- 79% of employees who were paid incorrectly identified the issue themselves
- Around half (44%) of all respondents would consider leaving their job after being paid late
Today SD Worx, the global HR and payroll service provider, revealed that out of 4,000 employees surveyed, 44% had been paid late by their employers and 48% of those that had been paid late had also been paid incorrectly. The survey also revealed that 79% of employees that had been paid incorrectly identified the issue themselves and, on average, 44% respondents would consider leaving their jobs (41% in the UK) after being paid incorrectly, with 55% of German respondents considering leaving, and only 30% of French.
SD Worx conducted an independent online survey amongst employees in six different European countries, the UK, France, Austria, the Netherlands, Switzerland and Germany, to measure their opinions and experiences of receiving delayed and incorrect payment. The survey targeted employees working in organisations sized between 10 to 10,000 employees who had experienced a delay in payment from their employer, finding that employees in the Netherlands were most likely to be paid late (55%), followed by Germany (46%).
The delay in payment caused a predominately negative perception of employers from the employees that SD Worx surveyed. The majority (varying from 80% in Netherlands to 93% in Switzerland) of employees who experienced payment delays felt their perception of their employer had a ‘slight negative’ to ‘highly negative’ impact. In addition, surveyed employees thought that the reason for their late payment was predominately down to poor management (61% of UK respondents) or financially unstable employers (on average 33% in all countries).
Jan Van Mol, Head of Global Alliance at SD Worx, commented: “The results of this survey are shocking in regards to the impact that payroll error has on employee engagement.
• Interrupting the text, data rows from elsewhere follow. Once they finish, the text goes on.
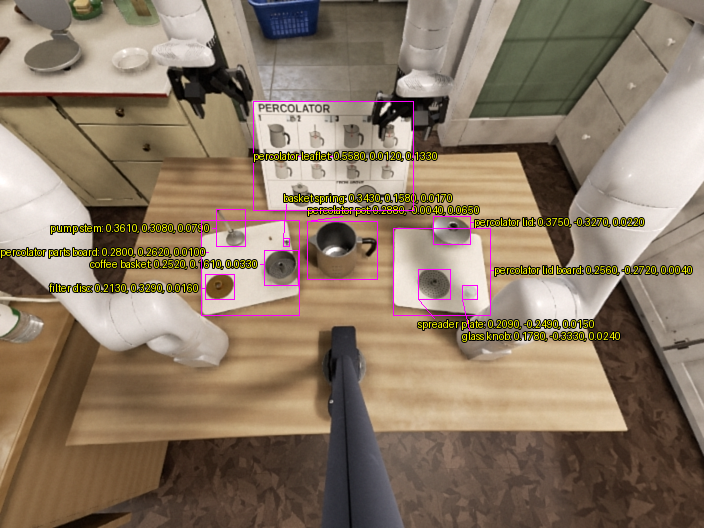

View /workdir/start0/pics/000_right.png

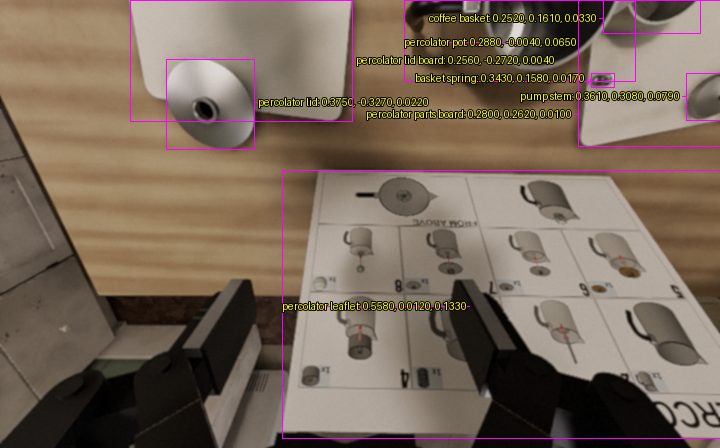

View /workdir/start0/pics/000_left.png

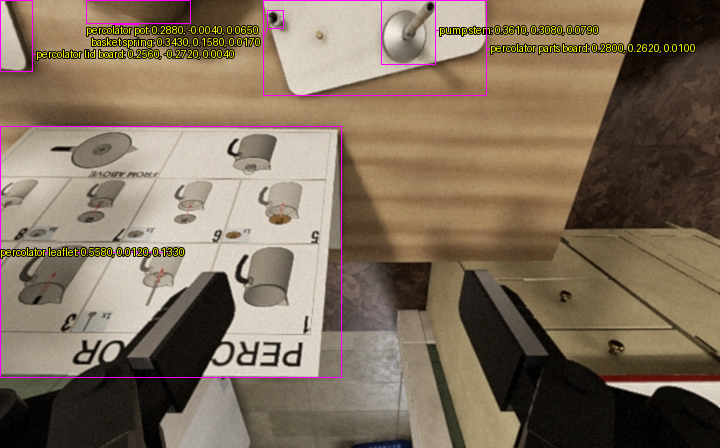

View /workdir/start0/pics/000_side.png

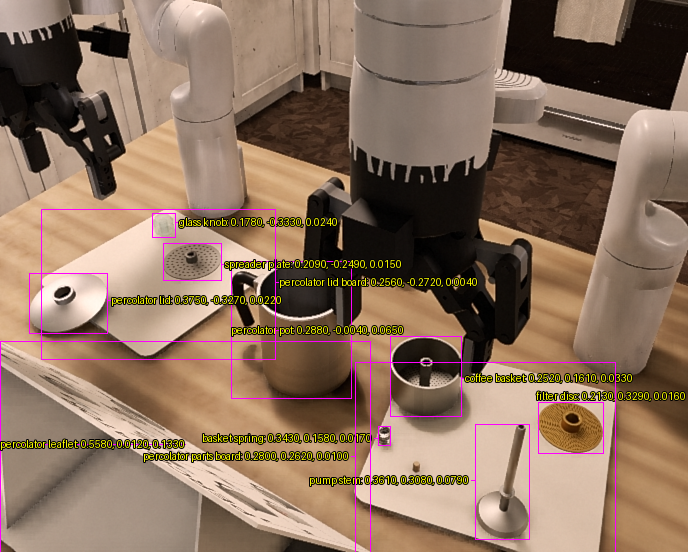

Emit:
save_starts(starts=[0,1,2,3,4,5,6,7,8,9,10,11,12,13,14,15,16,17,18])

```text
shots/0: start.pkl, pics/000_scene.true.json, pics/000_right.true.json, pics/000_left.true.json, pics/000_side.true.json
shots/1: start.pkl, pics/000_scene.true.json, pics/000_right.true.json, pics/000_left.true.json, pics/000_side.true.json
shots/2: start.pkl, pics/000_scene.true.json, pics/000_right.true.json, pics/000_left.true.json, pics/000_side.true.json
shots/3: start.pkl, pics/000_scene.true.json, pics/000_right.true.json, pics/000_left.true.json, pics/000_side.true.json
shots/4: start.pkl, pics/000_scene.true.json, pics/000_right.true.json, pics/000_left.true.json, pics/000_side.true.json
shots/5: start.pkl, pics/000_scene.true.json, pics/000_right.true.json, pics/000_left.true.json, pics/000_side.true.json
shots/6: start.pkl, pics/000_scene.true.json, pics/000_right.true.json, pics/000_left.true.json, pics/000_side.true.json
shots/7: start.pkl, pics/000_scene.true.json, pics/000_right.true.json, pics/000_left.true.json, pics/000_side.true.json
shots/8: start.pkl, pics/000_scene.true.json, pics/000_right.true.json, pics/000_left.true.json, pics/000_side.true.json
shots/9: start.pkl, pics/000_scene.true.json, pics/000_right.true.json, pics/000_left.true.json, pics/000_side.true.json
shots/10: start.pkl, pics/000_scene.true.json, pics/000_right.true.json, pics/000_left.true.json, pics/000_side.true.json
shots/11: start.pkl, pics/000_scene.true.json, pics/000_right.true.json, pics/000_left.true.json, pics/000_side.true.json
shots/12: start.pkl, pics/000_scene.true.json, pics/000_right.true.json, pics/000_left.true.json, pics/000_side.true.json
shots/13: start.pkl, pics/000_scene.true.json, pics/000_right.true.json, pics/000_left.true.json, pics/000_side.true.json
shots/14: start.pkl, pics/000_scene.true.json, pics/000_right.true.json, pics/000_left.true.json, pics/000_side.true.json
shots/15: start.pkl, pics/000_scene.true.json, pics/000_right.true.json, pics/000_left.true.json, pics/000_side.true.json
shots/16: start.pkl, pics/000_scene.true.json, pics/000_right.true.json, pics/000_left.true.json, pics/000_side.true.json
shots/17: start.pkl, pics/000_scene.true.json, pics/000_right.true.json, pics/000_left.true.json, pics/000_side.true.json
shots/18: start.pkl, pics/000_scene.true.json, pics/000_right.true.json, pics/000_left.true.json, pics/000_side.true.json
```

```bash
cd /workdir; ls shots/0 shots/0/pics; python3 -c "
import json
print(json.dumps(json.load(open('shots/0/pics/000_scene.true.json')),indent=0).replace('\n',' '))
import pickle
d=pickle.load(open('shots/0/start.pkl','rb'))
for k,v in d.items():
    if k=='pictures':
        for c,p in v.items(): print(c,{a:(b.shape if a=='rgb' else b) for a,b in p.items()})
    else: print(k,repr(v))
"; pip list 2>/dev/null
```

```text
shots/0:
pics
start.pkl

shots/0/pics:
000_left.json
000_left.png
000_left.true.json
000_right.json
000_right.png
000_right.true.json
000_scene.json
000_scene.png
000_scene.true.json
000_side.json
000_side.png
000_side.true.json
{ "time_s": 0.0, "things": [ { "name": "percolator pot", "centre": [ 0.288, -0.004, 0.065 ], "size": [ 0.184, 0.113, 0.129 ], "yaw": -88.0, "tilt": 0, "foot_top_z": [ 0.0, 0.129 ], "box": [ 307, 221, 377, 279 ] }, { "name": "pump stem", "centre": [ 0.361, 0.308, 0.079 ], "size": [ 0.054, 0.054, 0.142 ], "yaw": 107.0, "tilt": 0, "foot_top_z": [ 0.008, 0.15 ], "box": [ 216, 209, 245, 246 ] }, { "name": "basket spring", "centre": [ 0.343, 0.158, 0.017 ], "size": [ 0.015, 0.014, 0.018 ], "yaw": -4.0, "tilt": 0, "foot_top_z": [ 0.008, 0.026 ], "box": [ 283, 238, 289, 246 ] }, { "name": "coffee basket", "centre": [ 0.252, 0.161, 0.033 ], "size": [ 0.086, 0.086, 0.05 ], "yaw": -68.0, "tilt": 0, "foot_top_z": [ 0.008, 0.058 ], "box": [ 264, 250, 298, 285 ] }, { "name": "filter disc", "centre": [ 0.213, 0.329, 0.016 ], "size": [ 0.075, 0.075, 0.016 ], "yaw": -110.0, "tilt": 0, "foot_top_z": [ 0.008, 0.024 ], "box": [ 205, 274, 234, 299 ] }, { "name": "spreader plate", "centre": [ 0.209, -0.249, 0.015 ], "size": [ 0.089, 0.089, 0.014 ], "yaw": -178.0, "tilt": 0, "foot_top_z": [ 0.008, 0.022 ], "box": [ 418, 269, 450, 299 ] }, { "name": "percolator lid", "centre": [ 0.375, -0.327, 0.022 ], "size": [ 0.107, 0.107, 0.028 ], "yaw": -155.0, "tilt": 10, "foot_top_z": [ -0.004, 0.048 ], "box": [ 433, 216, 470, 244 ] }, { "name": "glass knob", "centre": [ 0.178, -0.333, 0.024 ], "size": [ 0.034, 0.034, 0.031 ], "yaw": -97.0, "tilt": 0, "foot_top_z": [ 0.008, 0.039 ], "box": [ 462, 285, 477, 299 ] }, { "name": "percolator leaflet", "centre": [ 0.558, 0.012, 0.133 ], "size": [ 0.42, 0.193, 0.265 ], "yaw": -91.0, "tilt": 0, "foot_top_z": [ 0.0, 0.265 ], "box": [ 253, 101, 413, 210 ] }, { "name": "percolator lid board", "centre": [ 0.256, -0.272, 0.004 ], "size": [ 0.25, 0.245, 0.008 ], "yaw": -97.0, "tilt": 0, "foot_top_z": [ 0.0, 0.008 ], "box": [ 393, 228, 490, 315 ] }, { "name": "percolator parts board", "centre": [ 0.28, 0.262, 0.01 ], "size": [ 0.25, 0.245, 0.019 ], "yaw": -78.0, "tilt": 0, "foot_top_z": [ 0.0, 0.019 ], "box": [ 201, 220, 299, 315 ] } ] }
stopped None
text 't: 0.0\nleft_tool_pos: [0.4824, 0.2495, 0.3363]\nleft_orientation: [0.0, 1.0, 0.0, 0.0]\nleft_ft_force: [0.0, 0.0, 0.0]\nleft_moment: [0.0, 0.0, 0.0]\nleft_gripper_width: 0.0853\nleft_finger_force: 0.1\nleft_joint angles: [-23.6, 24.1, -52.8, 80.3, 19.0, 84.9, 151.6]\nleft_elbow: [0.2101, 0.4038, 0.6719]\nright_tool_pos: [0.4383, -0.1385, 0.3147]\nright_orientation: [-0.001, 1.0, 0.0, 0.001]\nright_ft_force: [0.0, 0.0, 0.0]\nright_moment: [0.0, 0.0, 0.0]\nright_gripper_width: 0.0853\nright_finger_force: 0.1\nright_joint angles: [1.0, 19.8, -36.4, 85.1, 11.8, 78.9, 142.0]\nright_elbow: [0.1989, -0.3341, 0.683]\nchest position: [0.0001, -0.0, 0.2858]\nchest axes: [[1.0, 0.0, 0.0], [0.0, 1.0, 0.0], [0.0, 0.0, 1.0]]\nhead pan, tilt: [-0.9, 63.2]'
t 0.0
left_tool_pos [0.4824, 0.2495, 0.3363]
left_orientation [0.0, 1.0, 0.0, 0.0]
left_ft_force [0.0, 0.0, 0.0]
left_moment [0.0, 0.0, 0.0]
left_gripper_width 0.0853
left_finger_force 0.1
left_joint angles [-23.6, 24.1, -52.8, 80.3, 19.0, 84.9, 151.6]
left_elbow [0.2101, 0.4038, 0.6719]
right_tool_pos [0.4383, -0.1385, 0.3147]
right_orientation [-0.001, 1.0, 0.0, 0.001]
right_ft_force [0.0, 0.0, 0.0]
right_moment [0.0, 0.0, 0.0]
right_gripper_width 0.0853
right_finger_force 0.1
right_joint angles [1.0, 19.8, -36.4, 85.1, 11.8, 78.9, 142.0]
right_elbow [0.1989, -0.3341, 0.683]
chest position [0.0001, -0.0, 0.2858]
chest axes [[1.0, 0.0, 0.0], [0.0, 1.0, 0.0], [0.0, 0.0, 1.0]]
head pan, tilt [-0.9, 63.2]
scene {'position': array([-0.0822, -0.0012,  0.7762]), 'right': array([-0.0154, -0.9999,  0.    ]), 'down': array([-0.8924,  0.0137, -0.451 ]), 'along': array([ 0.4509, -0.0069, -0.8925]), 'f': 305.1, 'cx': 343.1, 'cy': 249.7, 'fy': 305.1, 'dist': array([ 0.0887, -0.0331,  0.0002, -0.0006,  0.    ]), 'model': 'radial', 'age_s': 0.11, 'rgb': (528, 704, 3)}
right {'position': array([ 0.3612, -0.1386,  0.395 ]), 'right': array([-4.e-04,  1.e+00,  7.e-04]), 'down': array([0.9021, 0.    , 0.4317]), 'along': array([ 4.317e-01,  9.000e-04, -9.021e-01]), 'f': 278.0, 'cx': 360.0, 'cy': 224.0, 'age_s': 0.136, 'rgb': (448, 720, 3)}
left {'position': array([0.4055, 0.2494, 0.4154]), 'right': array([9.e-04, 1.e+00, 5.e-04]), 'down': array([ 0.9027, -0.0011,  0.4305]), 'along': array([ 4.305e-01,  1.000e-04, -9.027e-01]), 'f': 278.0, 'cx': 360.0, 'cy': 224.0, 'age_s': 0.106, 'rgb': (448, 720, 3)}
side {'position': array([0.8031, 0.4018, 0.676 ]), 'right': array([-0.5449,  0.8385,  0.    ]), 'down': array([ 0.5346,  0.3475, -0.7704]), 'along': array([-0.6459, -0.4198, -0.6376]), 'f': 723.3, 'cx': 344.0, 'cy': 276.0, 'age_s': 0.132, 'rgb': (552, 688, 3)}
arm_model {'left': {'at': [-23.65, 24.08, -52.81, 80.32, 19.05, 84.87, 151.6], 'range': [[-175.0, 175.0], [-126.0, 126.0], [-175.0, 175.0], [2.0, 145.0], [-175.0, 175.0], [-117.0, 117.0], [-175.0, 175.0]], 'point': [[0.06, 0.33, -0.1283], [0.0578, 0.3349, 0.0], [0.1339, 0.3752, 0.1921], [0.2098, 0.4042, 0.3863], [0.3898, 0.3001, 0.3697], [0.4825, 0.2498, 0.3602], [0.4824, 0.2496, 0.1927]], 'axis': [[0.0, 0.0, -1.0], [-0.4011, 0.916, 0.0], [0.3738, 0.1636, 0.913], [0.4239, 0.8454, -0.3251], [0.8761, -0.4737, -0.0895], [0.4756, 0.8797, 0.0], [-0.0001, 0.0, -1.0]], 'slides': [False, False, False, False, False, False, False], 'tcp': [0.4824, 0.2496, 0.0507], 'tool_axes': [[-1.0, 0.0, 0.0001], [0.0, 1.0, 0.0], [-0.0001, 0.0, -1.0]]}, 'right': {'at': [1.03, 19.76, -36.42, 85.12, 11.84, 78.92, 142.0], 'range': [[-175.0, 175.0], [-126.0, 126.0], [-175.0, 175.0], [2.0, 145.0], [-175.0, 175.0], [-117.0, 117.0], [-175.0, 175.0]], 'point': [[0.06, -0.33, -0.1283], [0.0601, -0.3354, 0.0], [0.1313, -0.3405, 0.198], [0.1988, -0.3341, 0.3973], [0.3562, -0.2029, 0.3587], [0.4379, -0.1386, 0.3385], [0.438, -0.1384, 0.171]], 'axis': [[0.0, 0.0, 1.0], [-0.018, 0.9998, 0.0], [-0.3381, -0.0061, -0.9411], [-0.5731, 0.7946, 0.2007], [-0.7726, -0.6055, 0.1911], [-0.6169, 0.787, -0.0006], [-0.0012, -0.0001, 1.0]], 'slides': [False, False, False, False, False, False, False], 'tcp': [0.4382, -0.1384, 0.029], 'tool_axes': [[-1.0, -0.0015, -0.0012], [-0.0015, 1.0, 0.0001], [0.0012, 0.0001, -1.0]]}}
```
An increasing number of employees are becoming actively disengaged in their workplace due to late or incorrect payments, something that employers need to fix to ensure that their employees have high morale and trust in the workplace”.
Alongside whether employees were paid late, SD Worx also asked whether employees had been paid incorrectly. The survey found that of the 44% that had been paid late, a total of 48% had also been paid incorrectly. Among those respondents, the UK is most likely to be paid incorrectly at 61%, with the Netherlands in second at 55%. Of the respondents that were paid late, over 80% of all employees (other than Austria) found the issue and notified their employer themselves.
The reasons for delayed payment varied for each country, with the main two reasons being “Late third-party payments impacting cash-flow” and “System error or outage”, combining for around three-in-five (57%) employees in all countries. In Austria, late third party payment was the cause of delayed payment for 50% of employees.
On average, employees experiencing a delay in payment were delayed between one-and-a-half and two weeks in all countries, except in Austria where the average delay was around three weeks. Payroll and HR is often overlooked as an essential aspect of an organisation, but SD Worx’s survey results emphasise the importance of ensuring that employers are paying their employees correctly.